Hajj Isma‘il first wife, Aysha Arafat, was said to be a very beautiful woman. She died young, but not before bearing her husband two sons: Ahmad and Amr. The older son, Ahmad, eventually established his own textile shop in the western end of Khan al-Tujjar, where he sold the same types of goods as did his father. The younger son, Shaykh Amr, married Wasfiyya Hashim, granddaughter of the above-mentioned Mahmud Hashim. Her father, Husayn Hashim, was a textile merchant and one-time mufti of Nablus. Shaykh Amr became a well-respected religious scholar, having studied at al-Azhar University in Cairo and in Istanbul. He worked as a judge in Nablus until 1912/1913, then built a soap factory and continued in the soap business until 1950, when he retired.

After the death of his first wife, Hajj Isma‘il remarried, this time a woman from the Sadder family of soap and textile merchants. His second wife bore him five sons. Hammad, the oldest of the five, took over his father’s textile shops and worked there along with his younger brothers. According to Najib Arafat, Hajj Isma‘il’s youngest son (b. 1901):

I worked with textiles since I opened my eyes. We bought goods from Beirut, Aleppo, Damascus, Jaffa, and Jerusalem. Aside from Syrian manufactures, most goods came from England, though we had a variety. Myfather had two shops that faced each other east to west in the Wikala al-Farrukhiyya. Each shop was two stories high. The second story was reserved mostly for tailors who rented the space from us. A peasant would come to us, and if he wanted his piece tailored, we would send it upstairs and the tailor would get his fee from the peasant directly.[76]
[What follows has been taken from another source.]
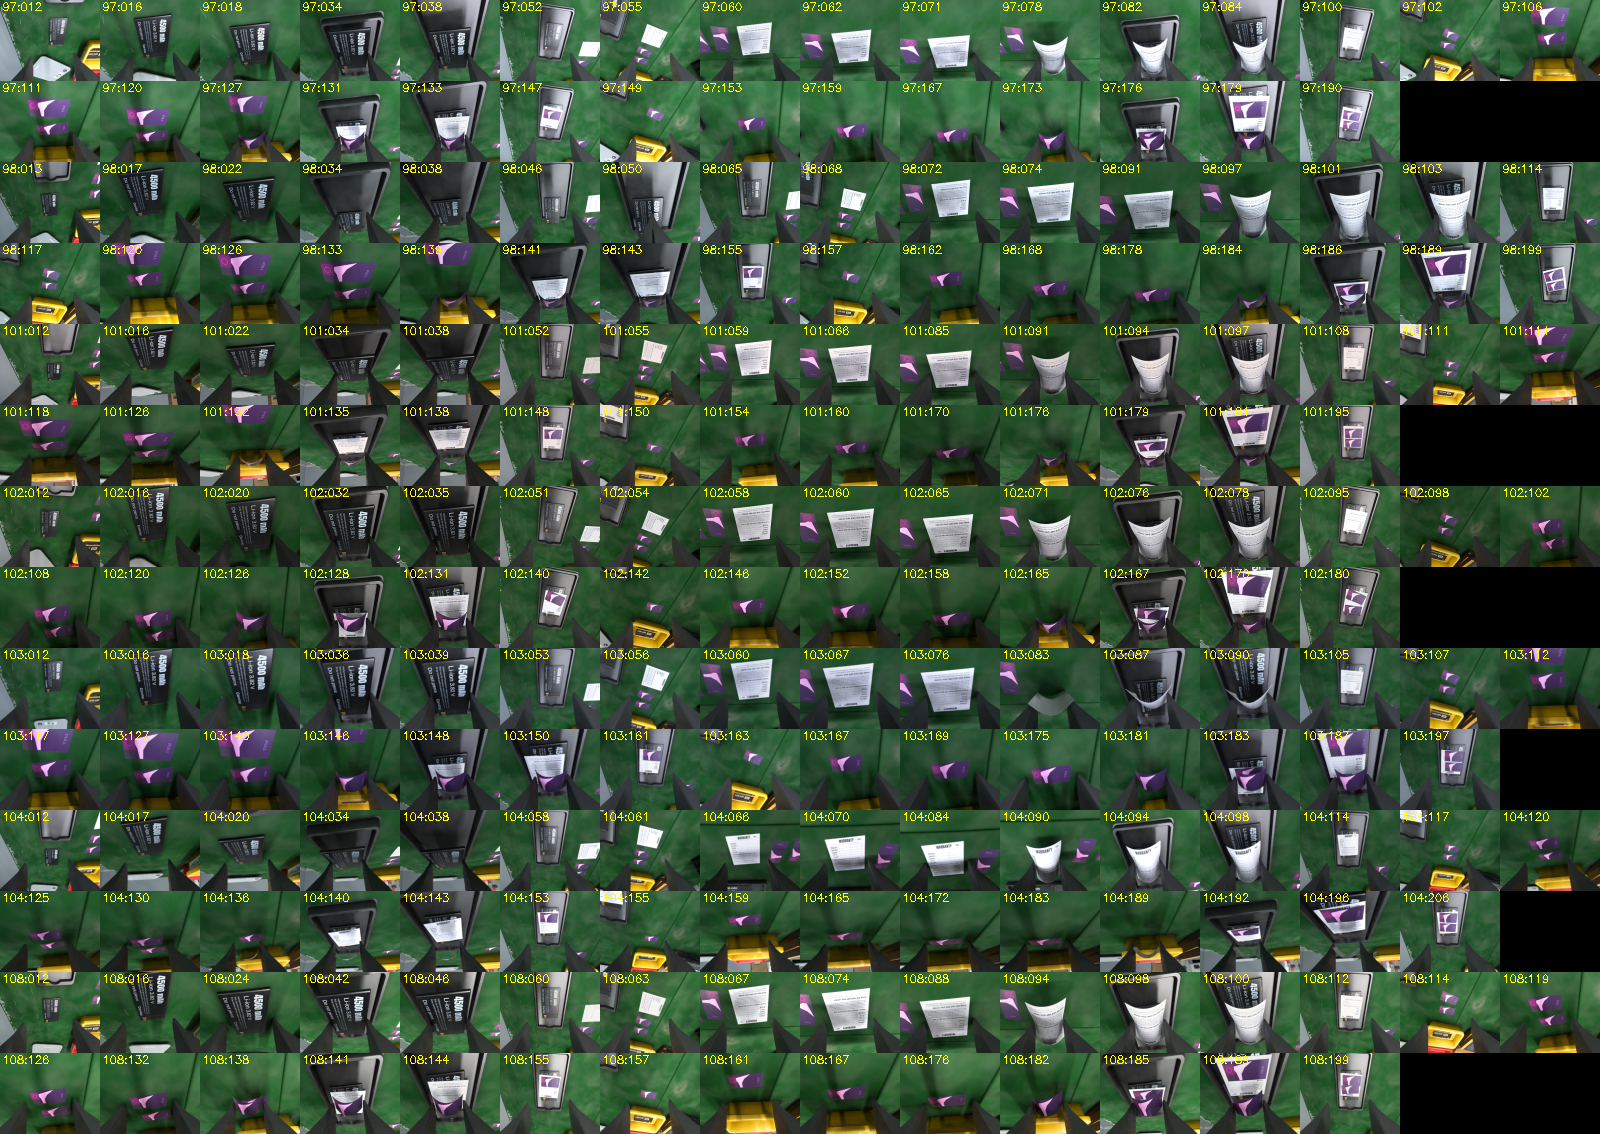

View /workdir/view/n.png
Najib’s recollections are supported by detailed information about the same period contained in the memoirs of Muhammad Izzat Darwaza, whose father, like Hajj Isma‘il, owned a textile shop in Khan al-Tujjar and catered primarily to the mass peasant market. During his childhood, Darwaza recalled:

The import of [textile] goods from the outside was, for the most part, through Beirut and Damascus. From Beirut came a variety of foreign clothes, whether cotton, wool, or silk. From Damascus came the domestically made [wataniyya] textiles and manufactures. These were popular to the point that almost all the clothes of peasants and middle and lower urban classes were made of it from head to toe. The exceptions were the white cotton cloth called baft and the off-white cloth that was called malti or mansuri or kham, from which shirts and baggy pants [sarawil] were made and with which Damascene textiles were lined. [Mansuri cloth] came mostly from British lands and was also used as quilts and bed covers. Some types of baft [cloth] were dyed with indigo blue in local factories and made into clothes by peasants and bedouin.[77]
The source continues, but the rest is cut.